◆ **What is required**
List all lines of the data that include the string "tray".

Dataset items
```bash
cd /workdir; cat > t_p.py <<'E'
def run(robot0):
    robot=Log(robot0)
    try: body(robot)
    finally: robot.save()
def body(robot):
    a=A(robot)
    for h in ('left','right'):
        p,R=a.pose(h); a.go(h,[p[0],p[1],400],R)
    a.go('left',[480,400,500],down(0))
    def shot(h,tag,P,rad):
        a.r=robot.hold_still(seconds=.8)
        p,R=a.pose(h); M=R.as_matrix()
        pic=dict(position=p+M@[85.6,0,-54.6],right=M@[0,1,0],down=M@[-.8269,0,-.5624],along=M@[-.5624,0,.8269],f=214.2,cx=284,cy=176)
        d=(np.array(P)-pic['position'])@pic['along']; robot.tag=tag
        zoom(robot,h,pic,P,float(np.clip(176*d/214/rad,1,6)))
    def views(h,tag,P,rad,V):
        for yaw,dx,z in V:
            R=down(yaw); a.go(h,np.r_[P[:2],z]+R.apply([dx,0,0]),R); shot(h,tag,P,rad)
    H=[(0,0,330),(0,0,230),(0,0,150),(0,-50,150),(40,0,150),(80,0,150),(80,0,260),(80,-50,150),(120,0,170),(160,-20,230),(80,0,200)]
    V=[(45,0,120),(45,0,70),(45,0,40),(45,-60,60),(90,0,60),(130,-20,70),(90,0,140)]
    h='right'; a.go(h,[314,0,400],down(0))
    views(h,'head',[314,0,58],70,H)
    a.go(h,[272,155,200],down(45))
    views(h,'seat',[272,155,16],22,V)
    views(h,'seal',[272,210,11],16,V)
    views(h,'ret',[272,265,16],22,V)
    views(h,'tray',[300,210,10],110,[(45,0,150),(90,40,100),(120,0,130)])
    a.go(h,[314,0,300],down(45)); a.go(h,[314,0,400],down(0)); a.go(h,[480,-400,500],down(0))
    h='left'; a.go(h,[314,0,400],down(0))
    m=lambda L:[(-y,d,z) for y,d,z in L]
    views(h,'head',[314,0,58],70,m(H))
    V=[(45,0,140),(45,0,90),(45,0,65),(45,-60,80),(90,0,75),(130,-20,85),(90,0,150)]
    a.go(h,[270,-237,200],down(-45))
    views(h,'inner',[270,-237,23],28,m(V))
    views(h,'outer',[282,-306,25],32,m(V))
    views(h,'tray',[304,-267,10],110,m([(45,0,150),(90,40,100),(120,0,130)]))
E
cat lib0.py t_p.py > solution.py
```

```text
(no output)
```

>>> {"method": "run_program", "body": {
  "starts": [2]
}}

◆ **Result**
    views(h,'tray',[300,210,10],110,[(45,0,150),(90,40,100),(120,0,130)])
    views(h,'tray',[304,-267,10],110,m([(45,0,150),(90,40,100),(120,0,130)]))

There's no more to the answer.